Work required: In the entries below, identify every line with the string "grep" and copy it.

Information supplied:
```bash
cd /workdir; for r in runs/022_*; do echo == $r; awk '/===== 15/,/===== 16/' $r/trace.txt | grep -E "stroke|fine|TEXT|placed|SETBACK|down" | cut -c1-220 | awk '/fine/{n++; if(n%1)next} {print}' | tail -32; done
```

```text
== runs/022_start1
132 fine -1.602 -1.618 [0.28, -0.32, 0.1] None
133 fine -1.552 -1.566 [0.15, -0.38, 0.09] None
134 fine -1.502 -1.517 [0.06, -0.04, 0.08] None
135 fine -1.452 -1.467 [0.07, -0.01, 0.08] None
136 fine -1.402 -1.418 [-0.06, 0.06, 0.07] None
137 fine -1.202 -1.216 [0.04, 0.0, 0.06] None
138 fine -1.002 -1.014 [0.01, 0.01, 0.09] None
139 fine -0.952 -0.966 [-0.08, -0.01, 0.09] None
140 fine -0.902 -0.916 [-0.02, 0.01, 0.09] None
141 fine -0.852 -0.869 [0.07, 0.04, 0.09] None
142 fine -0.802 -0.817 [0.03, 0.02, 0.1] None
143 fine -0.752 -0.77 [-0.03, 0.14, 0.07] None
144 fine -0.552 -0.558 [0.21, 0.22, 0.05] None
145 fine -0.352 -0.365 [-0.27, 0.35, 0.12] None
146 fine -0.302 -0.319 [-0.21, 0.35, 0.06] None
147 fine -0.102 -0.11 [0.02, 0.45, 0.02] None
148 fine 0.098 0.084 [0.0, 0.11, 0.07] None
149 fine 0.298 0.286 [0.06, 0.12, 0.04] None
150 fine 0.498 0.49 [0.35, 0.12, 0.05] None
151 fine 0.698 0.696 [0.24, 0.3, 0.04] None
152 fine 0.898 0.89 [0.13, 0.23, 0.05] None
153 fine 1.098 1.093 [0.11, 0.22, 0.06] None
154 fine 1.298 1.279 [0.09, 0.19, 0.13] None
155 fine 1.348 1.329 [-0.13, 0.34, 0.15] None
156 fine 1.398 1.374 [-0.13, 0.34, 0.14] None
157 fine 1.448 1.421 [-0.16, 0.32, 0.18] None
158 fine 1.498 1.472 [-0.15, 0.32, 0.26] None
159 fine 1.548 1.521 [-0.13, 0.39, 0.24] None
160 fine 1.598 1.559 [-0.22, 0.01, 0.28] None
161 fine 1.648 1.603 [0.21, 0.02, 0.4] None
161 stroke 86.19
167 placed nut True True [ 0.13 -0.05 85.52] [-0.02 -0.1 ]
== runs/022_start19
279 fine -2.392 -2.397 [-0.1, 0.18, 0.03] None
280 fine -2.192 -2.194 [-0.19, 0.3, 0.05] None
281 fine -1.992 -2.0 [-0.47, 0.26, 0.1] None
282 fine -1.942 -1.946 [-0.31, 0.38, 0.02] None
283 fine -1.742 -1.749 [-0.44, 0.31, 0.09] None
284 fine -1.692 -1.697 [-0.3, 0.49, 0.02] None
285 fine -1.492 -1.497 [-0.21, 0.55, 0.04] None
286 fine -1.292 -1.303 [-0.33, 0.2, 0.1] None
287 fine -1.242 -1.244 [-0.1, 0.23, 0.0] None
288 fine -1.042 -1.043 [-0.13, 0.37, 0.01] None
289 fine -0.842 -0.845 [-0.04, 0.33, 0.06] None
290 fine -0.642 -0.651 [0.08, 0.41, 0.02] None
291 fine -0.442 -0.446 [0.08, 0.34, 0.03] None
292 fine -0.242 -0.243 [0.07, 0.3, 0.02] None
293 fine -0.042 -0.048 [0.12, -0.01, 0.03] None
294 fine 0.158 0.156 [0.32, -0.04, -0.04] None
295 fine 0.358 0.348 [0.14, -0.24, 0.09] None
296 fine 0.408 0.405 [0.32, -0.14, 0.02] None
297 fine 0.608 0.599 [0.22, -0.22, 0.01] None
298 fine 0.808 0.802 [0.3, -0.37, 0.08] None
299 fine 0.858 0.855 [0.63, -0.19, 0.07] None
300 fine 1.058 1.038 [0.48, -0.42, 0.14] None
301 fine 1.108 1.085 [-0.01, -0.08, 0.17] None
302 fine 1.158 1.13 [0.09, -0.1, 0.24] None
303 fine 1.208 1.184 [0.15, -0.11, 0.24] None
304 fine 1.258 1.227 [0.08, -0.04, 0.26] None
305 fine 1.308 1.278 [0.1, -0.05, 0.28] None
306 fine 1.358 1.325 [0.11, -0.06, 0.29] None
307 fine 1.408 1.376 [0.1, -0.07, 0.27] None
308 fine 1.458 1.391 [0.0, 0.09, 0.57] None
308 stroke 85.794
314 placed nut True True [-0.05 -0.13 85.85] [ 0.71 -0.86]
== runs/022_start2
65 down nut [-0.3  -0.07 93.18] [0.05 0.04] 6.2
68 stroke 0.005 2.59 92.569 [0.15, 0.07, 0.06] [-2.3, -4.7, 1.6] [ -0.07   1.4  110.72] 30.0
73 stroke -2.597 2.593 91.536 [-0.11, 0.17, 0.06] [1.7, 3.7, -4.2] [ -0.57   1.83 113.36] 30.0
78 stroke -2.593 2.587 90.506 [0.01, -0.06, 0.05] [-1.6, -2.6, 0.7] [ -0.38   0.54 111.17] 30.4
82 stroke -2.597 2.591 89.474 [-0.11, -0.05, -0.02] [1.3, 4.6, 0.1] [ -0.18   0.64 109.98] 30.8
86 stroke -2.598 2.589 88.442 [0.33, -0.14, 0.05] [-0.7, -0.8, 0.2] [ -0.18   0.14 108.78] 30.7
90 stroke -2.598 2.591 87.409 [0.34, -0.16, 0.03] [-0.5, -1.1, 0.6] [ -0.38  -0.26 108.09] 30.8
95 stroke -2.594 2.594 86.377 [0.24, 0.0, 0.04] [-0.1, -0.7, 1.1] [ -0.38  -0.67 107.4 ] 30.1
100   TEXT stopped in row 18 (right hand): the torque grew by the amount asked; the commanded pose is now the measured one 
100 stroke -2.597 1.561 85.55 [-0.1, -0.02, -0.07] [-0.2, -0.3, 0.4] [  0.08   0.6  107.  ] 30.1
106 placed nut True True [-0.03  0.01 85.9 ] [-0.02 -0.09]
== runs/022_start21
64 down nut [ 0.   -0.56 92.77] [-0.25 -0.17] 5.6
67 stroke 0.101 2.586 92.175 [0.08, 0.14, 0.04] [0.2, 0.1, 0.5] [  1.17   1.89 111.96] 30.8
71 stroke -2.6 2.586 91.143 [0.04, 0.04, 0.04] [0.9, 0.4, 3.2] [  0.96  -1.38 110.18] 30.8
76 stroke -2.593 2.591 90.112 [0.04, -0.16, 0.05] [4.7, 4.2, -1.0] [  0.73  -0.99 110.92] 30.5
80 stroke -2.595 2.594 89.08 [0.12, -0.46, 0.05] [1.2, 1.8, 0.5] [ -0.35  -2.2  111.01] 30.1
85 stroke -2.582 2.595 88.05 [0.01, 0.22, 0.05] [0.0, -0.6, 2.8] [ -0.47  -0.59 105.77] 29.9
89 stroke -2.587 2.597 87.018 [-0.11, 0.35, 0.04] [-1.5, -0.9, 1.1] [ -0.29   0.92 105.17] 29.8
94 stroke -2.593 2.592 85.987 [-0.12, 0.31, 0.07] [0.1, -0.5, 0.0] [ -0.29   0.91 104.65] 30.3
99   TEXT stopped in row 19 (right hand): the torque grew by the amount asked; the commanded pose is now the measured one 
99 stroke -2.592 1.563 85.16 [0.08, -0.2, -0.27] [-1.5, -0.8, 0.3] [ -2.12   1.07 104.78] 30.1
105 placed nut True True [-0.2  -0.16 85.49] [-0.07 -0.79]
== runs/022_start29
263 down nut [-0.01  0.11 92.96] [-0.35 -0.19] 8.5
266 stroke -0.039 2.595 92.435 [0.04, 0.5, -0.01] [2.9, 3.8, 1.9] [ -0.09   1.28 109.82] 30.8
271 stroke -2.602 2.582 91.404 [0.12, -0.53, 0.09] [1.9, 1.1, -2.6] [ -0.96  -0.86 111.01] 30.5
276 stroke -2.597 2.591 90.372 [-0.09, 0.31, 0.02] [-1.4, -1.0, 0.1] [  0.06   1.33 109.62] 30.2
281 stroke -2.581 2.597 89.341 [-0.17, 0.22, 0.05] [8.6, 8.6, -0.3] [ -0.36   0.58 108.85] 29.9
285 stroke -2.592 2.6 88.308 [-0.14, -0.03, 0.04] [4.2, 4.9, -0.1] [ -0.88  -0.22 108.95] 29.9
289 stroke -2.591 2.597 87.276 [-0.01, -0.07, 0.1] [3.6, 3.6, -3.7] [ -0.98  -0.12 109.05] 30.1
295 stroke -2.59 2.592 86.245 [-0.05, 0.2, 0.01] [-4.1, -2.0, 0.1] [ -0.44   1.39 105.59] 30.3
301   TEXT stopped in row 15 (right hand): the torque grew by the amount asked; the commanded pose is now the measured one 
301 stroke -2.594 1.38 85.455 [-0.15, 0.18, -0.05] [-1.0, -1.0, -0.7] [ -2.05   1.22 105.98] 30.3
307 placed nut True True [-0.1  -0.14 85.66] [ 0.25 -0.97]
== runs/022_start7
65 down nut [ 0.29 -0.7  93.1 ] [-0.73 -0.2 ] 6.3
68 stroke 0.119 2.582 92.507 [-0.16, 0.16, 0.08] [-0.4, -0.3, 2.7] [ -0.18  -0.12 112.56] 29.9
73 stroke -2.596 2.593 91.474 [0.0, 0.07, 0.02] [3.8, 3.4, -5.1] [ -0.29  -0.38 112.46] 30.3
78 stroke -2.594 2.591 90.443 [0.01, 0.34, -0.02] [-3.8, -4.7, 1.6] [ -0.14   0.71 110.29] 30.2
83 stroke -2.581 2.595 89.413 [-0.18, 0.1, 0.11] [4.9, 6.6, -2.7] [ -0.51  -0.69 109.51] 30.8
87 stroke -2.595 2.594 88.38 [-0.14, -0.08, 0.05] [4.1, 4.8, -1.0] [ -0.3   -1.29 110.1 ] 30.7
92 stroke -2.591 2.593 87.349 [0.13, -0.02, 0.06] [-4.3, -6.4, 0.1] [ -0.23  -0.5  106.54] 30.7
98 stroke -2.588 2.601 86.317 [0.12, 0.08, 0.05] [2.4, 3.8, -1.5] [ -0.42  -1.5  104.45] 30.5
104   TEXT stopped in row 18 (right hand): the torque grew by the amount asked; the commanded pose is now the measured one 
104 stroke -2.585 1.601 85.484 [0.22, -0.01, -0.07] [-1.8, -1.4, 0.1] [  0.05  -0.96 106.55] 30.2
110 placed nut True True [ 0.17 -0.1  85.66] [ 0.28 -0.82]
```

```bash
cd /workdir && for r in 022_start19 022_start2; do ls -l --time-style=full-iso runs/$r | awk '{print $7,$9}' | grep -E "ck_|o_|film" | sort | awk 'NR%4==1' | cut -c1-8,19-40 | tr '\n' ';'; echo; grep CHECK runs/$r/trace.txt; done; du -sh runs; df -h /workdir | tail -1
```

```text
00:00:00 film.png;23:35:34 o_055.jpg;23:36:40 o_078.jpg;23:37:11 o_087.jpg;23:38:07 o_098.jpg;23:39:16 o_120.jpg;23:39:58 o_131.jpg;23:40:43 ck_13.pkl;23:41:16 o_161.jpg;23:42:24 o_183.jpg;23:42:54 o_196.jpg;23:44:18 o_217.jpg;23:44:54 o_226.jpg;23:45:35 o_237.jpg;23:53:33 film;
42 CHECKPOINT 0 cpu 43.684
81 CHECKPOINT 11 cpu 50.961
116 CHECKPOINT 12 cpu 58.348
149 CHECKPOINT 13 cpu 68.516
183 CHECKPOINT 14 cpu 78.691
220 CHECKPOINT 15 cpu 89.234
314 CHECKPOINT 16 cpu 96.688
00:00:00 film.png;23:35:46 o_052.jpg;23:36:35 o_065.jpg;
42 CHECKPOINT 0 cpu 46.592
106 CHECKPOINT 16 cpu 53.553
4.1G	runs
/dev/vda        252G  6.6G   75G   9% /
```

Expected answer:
cd /workdir; for r in runs/022_*; do echo == $r; awk '/===== 15/,/===== 16/' $r/trace.txt | grep -E "stroke|fine|TEXT|placed|SETBACK|down" | cut -c1-220 | awk '/fine/{n++; if(n%1)next} {print}' | tail -32; done
cd /workdir && for r in 022_start19 022_start2; do ls -l --time-style=full-iso runs/$r | awk '{print $7,$9}' | grep -E "ck_|o_|film" | sort | awk 'NR%4==1' | cut -c1-8,19-40 | tr '\n' ';'; echo; grep CHECK runs/$r/trace.txt; done; du -sh runs; df -h /workdir | tail -1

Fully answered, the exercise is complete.